3-D Laser Doppler Velocimetry (LDV) System

Laser Doppler Velocimetry (LDV), also known as Laser Doppler Anemometry (LDA), is an optical technique used to measure the velocity of fluid flows. It was invented in the 1960’s, following the development of the first continuous He-Ne laser source at Bell Laboratories in 1962. It was first applied to water flows by Yeh and Cummins (1964) at the Columbia Radiation Laboratory, and later applied to gas flows by Foreman, George and Lewis (1965) at the research laboratories of Brown Engineering Company (later Teledyne Brown Engineering).

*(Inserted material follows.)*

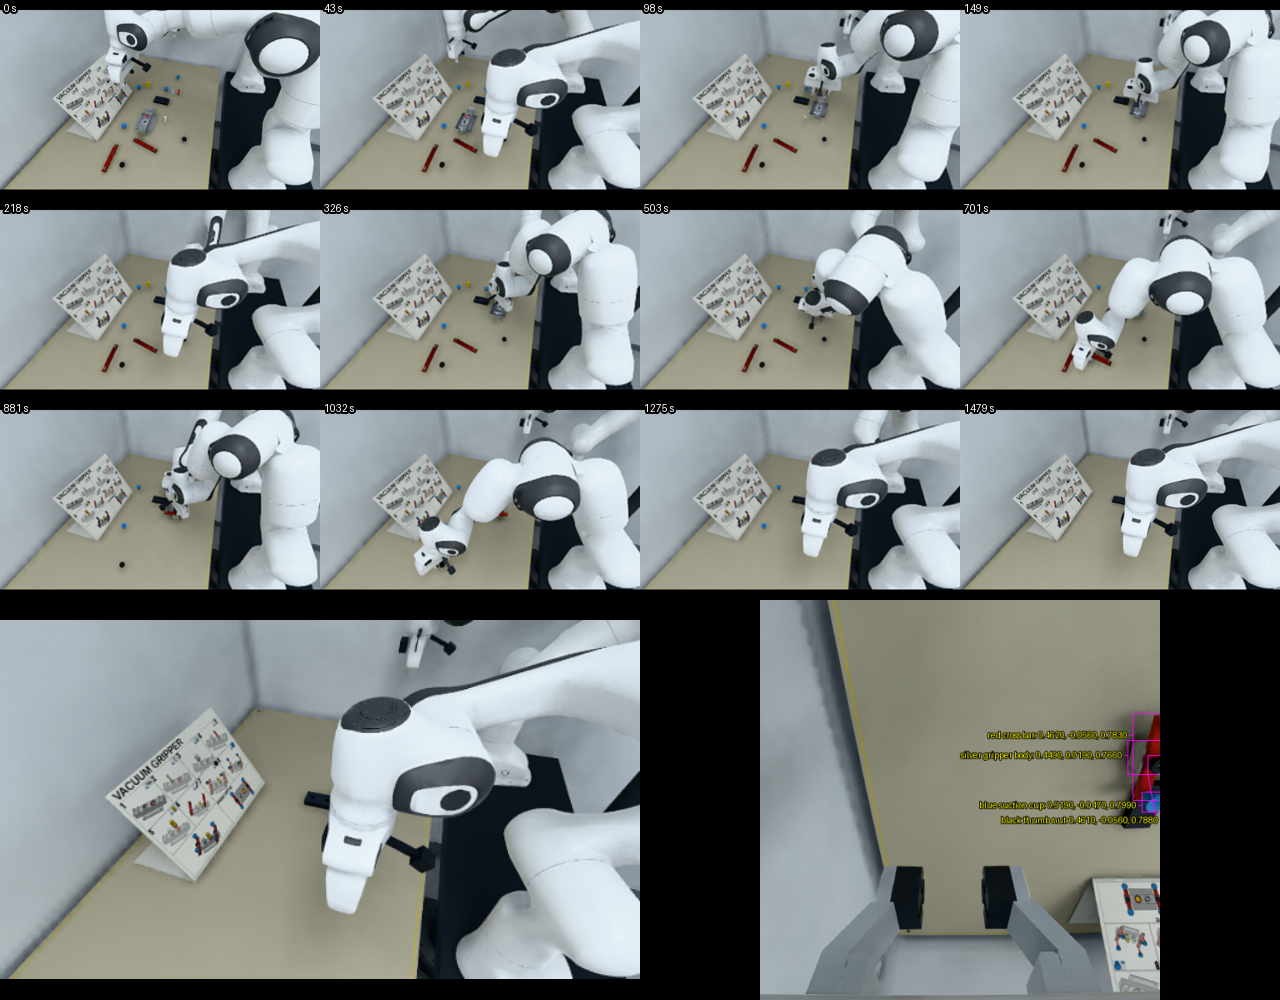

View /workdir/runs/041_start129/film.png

LDV system at the Ven Te Chow Hydrosystems Laboratory. Photo credit: © J.M. Mier, 2010.

LDV system at the Ven Te Chow Hydrosystems Laboratory. Photo credit: © J.M. Mier, 2010.

 

Its working principle is based on the Doppler effect of the scattered light coming from micron-size tracer particles moving with the fluid. Two light beams are needed for each velocity component to be measured. At the location where the beams cross (known as the measurement volume) they generate a fringe pattern from which “flashes” of light from the tracer particles are reflected and measured. The geometry of the fringes (Δs) is accurately known a priori based on the optical configuration of the system, and the intensity signal of the scattered light provides a measurement of time between fringes (Δt), from which the velocity can be computed: V = Δs / Δt.

Sketch of LDV measurement volume and signal generated by the tracer particles, from which velocity is computed.

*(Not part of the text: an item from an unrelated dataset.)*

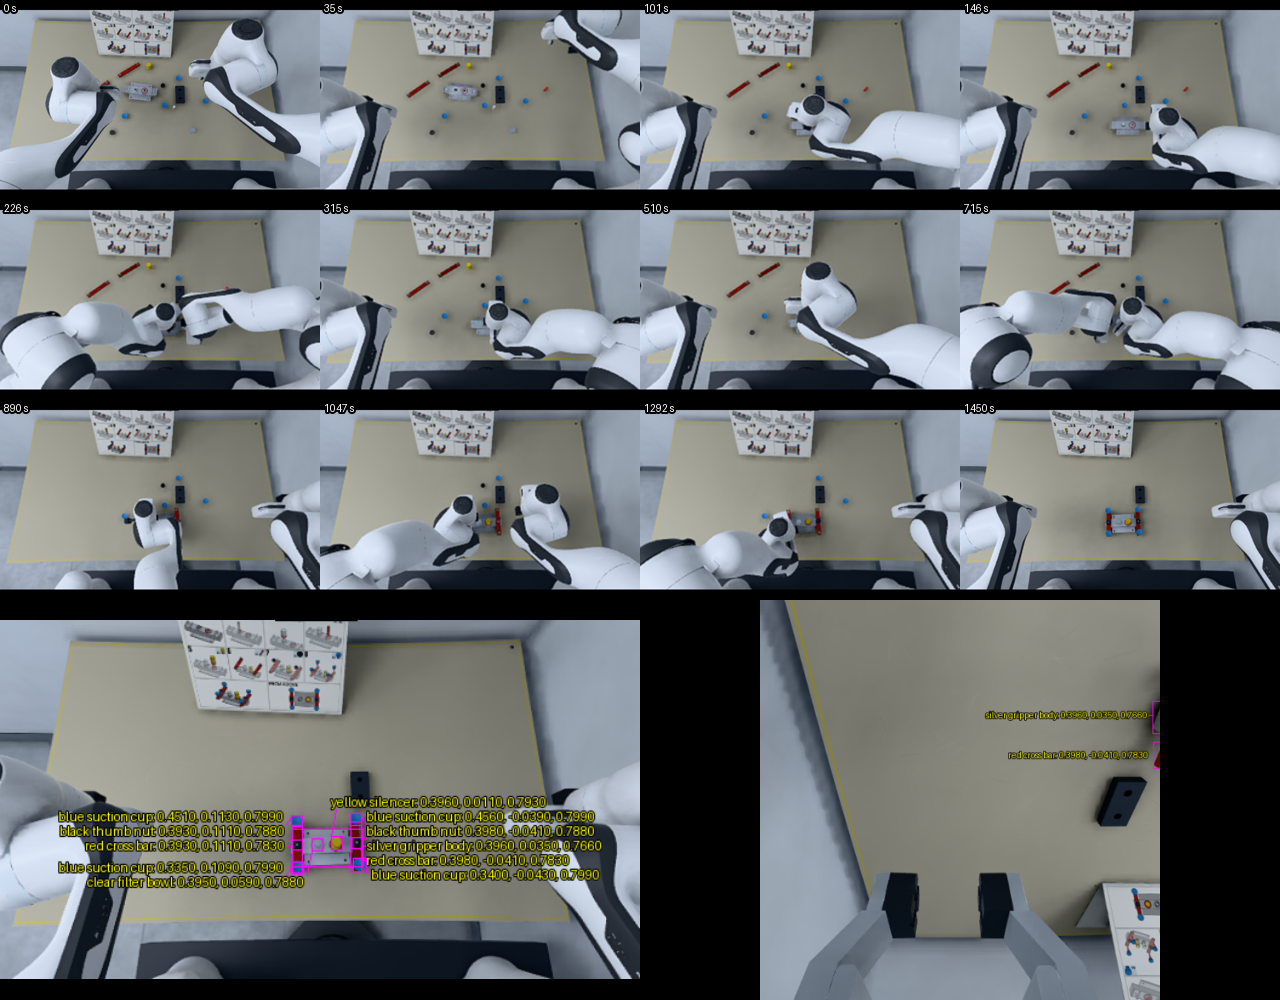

Sketch of LDV measurement volume and signal generated by the tracer particles, from which velocity is computed.

 

The main advantage of optical measurement systems resides in the fact that measurements can be made from the outside of the flume, so the flow is not affected by the instrument, as opposed to other techniques. LDV systems perform measurements one point at a time, providing very high temporal resolution (up to 10,000+ Hertz) and very fine spatial resolution (in the order of 0.1 mm). These characteristics make LDV good for measurements very close to the boundaries and also for high turbulent flows. It is commonly found in the measurement of water and air flows, fuel injection and spray research and even in the biomedical field for blood flow.

Technical Information

Physical principle: Doppler effect
Direct reading of: Scattered light intensity
Inferred measurement of: Flow velocity
Spatial resolution: Point (micron scale)
Temporal resolution: > 10,000 Hz
Placement respect flow: Outside (optical access needed)

 

References

Albrecht, H., Borys, M., Damaschke, N., and Tropea, C. (2003). Laser Doppler and Phase Doppler Measurement Techniques, Eds. R. Adrian, M. Gharib, W. Merzkirch, D. Rockwell, and J. Whitelaw. Springer-Verlag, Berlin.

Foreman, J.W., George, E.W., Lewis, R.D. (1965). “Measurement of localized flow velocities in gases with a laser Doppler flowmeter”, Applied Physics Letters, 7(4), 77-78.

Wikipedia (2011). “Laser Doppler Velocimetry”. http://en.wikipedia.org/wiki/Laser_Doppler_velocimetry

Yeh, Y. and Cummins, H. (1964). “Localized fluid flow measurements with an He-Ne laser spectrometer”, Applied Physics Letters, 4(10), 176-178.